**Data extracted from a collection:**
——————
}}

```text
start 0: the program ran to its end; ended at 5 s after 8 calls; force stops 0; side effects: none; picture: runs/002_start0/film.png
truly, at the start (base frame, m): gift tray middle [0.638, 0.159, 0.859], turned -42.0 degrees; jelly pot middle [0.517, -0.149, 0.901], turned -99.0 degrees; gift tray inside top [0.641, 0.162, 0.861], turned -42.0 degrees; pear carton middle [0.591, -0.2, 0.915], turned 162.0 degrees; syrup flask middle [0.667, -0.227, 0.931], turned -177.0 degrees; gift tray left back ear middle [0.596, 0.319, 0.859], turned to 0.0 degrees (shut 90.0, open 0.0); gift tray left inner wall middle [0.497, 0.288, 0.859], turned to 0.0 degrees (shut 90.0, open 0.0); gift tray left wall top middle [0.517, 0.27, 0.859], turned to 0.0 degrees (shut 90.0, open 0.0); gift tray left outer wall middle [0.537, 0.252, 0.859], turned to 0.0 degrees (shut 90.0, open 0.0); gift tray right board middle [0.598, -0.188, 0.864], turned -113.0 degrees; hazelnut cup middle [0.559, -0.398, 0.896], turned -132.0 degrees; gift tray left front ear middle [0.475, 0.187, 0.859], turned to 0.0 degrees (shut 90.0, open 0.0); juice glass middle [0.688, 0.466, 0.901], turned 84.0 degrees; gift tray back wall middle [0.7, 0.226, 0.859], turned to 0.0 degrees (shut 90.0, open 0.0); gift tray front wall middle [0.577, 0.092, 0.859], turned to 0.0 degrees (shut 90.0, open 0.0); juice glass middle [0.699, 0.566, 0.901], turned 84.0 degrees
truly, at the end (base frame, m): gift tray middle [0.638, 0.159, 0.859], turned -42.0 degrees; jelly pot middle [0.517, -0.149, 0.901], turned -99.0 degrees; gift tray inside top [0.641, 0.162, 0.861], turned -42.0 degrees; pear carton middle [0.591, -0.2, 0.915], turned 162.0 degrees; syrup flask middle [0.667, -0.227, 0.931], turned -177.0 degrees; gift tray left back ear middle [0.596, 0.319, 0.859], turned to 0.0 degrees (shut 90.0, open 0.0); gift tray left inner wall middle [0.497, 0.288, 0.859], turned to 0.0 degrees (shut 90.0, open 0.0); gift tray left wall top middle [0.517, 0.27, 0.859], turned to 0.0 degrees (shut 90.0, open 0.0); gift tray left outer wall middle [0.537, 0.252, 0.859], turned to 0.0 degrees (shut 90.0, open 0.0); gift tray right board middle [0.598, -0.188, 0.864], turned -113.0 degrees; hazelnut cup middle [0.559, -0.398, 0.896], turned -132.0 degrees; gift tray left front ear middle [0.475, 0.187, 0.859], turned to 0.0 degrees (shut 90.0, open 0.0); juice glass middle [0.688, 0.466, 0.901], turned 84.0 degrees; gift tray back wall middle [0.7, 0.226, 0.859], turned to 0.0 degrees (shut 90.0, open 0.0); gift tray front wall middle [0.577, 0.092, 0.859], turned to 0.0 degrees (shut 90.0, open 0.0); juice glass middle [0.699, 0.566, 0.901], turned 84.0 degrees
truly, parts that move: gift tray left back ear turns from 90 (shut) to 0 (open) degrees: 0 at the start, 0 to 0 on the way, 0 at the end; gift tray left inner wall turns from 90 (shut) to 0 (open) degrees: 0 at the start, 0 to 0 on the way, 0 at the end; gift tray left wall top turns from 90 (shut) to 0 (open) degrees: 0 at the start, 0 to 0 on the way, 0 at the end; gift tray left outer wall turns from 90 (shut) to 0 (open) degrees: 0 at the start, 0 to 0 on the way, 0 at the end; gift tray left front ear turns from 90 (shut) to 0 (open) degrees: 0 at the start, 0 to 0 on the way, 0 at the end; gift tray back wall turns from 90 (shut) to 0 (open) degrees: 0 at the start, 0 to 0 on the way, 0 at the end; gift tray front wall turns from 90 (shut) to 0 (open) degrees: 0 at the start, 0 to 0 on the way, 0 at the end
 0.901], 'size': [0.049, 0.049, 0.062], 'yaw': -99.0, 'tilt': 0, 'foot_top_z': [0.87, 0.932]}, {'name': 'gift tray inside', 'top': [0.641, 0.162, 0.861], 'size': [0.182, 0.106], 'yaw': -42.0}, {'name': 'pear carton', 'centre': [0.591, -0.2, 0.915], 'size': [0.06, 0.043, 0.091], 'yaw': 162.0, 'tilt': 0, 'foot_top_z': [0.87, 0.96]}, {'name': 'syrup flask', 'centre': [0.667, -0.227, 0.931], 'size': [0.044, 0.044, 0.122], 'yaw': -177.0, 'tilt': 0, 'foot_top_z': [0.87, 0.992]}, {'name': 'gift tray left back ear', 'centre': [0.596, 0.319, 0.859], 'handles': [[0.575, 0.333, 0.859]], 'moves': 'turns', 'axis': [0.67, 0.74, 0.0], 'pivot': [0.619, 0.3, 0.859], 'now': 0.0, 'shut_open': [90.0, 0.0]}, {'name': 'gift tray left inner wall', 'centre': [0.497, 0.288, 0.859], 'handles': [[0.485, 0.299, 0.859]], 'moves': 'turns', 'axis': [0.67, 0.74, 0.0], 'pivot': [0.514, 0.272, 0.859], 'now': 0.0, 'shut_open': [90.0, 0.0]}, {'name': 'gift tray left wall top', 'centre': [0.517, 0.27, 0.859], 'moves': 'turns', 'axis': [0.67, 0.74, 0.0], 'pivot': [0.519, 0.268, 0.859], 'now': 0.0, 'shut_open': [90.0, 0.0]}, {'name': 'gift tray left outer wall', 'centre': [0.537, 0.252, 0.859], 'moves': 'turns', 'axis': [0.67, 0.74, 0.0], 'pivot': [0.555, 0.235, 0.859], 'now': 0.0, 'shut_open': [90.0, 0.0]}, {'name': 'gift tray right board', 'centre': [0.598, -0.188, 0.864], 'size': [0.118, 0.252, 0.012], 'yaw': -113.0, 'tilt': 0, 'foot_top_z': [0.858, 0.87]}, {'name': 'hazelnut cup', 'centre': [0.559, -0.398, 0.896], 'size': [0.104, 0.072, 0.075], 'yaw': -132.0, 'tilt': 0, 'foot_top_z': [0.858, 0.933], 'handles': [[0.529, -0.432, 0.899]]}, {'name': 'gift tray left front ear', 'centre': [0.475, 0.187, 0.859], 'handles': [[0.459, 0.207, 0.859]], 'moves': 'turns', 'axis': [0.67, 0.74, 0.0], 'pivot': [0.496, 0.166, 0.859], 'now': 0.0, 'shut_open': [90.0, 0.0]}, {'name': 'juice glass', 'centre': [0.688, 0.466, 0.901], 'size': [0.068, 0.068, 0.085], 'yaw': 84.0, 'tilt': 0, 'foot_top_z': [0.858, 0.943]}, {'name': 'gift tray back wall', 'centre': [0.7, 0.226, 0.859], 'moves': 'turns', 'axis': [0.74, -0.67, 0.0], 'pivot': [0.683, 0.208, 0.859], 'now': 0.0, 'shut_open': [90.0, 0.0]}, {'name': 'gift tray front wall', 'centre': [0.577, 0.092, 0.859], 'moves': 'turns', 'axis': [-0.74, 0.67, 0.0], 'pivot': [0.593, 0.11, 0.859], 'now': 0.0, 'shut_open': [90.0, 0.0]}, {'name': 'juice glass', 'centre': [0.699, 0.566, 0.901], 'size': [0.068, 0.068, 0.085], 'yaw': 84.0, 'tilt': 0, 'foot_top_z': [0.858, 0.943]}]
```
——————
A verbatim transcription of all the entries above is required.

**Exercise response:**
}}

```text
start 0: the program ran to its end; ended at 5 s after 8 calls; force stops 0; side effects: none; picture: runs/002_start0/film.png
truly, at the start (base frame, m): gift tray middle [0.638, 0.159, 0.859], turned -42.0 degrees; jelly pot middle [0.517, -0.149, 0.901], turned -99.0 degrees; gift tray inside top [0.641, 0.162, 0.861], turned -42.0 degrees; pear carton middle [0.591, -0.2, 0.915], turned 162.0 degrees; syrup flask middle [0.667, -0.227, 0.931], turned -177.0 degrees; gift tray left back ear middle [0.596, 0.319, 0.859], turned to 0.0 degrees (shut 90.0, open 0.0); gift tray left inner wall middle [0.497, 0.288, 0.859], turned to 0.0 degrees (shut 90.0, open 0.0); gift tray left wall top middle [0.517, 0.27, 0.859], turned to 0.0 degrees (shut 90.0, open 0.0); gift tray left outer wall middle [0.537, 0.252, 0.859], turned to 0.0 degrees (shut 90.0, open 0.0); gift tray right board middle [0.598, -0.188, 0.864], turned -113.0 degrees; hazelnut cup middle [0.559, -0.398, 0.896], turned -132.0 degrees; gift tray left front ear middle [0.475, 0.187, 0.859], turned to 0.0 degrees (shut 90.0, open 0.0); juice glass middle [0.688, 0.466, 0.901], turned 84.0 degrees; gift tray back wall middle [0.7, 0.226, 0.859], turned to 0.0 degrees (shut 90.0, open 0.0); gift tray front wall middle [0.577, 0.092, 0.859], turned to 0.0 degrees (shut 90.0, open 0.0); juice glass middle [0.699, 0.566, 0.901], turned 84.0 degrees
truly, at the end (base frame, m): gift tray middle [0.638, 0.159, 0.859], turned -42.0 degrees; jelly pot middle [0.517, -0.149, 0.901], turned -99.0 degrees; gift tray inside top [0.641, 0.162, 0.861], turned -42.0 degrees; pear carton middle [0.591, -0.2, 0.915], turned 162.0 degrees; syrup flask middle [0.667, -0.227, 0.931], turned -177.0 degrees; gift tray left back ear middle [0.596, 0.319, 0.859], turned to 0.0 degrees (shut 90.0, open 0.0); gift tray left inner wall middle [0.497, 0.288, 0.859], turned to 0.0 degrees (shut 90.0, open 0.0); gift tray left wall top middle [0.517, 0.27, 0.859], turned to 0.0 degrees (shut 90.0, open 0.0); gift tray left outer wall middle [0.537, 0.252, 0.859], turned to 0.0 degrees (shut 90.0, open 0.0); gift tray right board middle [0.598, -0.188, 0.864], turned -113.0 degrees; hazelnut cup middle [0.559, -0.398, 0.896], turned -132.0 degrees; gift tray left front ear middle [0.475, 0.187, 0.859], turned to 0.0 degrees (shut 90.0, open 0.0); juice glass middle [0.688, 0.466, 0.901], turned 84.0 degrees; gift tray back wall middle [0.7, 0.226, 0.859], turned to 0.0 degrees (shut 90.0, open 0.0); gift tray front wall middle [0.577, 0.092, 0.859], turned to 0.0 degrees (shut 90.0, open 0.0); juice glass middle [0.699, 0.566, 0.901], turned 84.0 degrees
truly, parts that move: gift tray left back ear turns from 90 (shut) to 0 (open) degrees: 0 at the start, 0 to 0 on the way, 0 at the end; gift tray left inner wall turns from 90 (shut) to 0 (open) degrees: 0 at the start, 0 to 0 on the way, 0 at the end; gift tray left wall top turns from 90 (shut) to 0 (open) degrees: 0 at the start, 0 to 0 on the way, 0 at the end; gift tray left outer wall turns from 90 (shut) to 0 (open) degrees: 0 at the start, 0 to 0 on the way, 0 at the end; gift tray left front ear turns from 90 (shut) to 0 (open) degrees: 0 at the start, 0 to 0 on the way, 0 at the end; gift tray back wall turns from 90 (shut) to 0 (open) degrees: 0 at the start, 0 to 0 on the way, 0 at the end; gift tray front wall turns from 90 (shut) to 0 (open) degrees: 0 at the start, 0 to 0 on the way, 0 at the end
 0.901], 'size': [0.049, 0.049, 0.062], 'yaw': -99.0, 'tilt': 0, 'foot_top_z': [0.87, 0.932]}, {'name': 'gift tray inside', 'top': [0.641, 0.162, 0.861], 'size': [0.182, 0.106], 'yaw': -42.0}, {'name': 'pear carton', 'centre': [0.591, -0.2, 0.915], 'size': [0.06, 0.043, 0.091], 'yaw': 162.0, 'tilt': 0, 'foot_top_z': [0.87, 0.96]}, {'name': 'syrup flask', 'centre': [0.667, -0.227, 0.931], 'size': [0.044, 0.044, 0.122], 'yaw': -177.0, 'tilt': 0, 'foot_top_z': [0.87, 0.992]}, {'name': 'gift tray left back ear', 'centre': [0.596, 0.319, 0.859], 'handles': [[0.575, 0.333, 0.859]], 'moves': 'turns', 'axis': [0.67, 0.74, 0.0], 'pivot': [0.619, 0.3, 0.859], 'now': 0.0, 'shut_open': [90.0, 0.0]}, {'name': 'gift tray left inner wall', 'centre': [0.497, 0.288, 0.859], 'handles': [[0.485, 0.299, 0.859]], 'moves': 'turns', 'axis': [0.67, 0.74, 0.0], 'pivot': [0.514, 0.272, 0.859], 'now': 0.0, 'shut_open': [90.0, 0.0]}, {'name': 'gift tray left wall top', 'centre': [0.517, 0.27, 0.859], 'moves': 'turns', 'axis': [0.67, 0.74, 0.0], 'pivot': [0.519, 0.268, 0.859], 'now': 0.0, 'shut_open': [90.0, 0.0]}, {'name': 'gift tray left outer wall', 'centre': [0.537, 0.252, 0.859], 'moves': 'turns', 'axis': [0.67, 0.74, 0.0], 'pivot': [0.555, 0.235, 0.859], 'now': 0.0, 'shut_open': [90.0, 0.0]}, {'name': 'gift tray right board', 'centre': [0.598, -0.188, 0.864], 'size': [0.118, 0.252, 0.012], 'yaw': -113.0, 'tilt': 0, 'foot_top_z': [0.858, 0.87]}, {'name': 'hazelnut cup', 'centre': [0.559, -0.398, 0.896], 'size': [0.104, 0.072, 0.075], 'yaw': -132.0, 'tilt': 0, 'foot_top_z': [0.858, 0.933], 'handles': [[0.529, -0.432, 0.899]]}, {'name': 'gift tray left front ear', 'centre': [0.475, 0.187, 0.859], 'handles': [[0.459, 0.207, 0.859]], 'moves': 'turns', 'axis': [0.67, 0.74, 0.0], 'pivot': [0.496, 0.166, 0.859], 'now': 0.0, 'shut_open': [90.0, 0.0]}, {'name': 'juice glass', 'centre': [0.688, 0.466, 0.901], 'size': [0.068, 0.068, 0.085], 'yaw': 84.0, 'tilt': 0, 'foot_top_z': [0.858, 0.943]}, {'name': 'gift tray back wall', 'centre': [0.7, 0.226, 0.859], 'moves': 'turns', 'axis': [0.74, -0.67, 0.0], 'pivot': [0.683, 0.208, 0.859], 'now': 0.0, 'shut_open': [90.0, 0.0]}, {'name': 'gift tray front wall', 'centre': [0.577, 0.092, 0.859], 'moves': 'turns', 'axis': [-0.74, 0.67, 0.0], 'pivot': [0.593, 0.11, 0.859], 'now': 0.0, 'shut_open': [90.0, 0.0]}, {'name': 'juice glass', 'centre': [0.699, 0.566, 0.901], 'size': [0.068, 0.068, 0.085], 'yaw': 84.0, 'tilt': 0, 'foot_top_z': [0.858, 0.943]}]
```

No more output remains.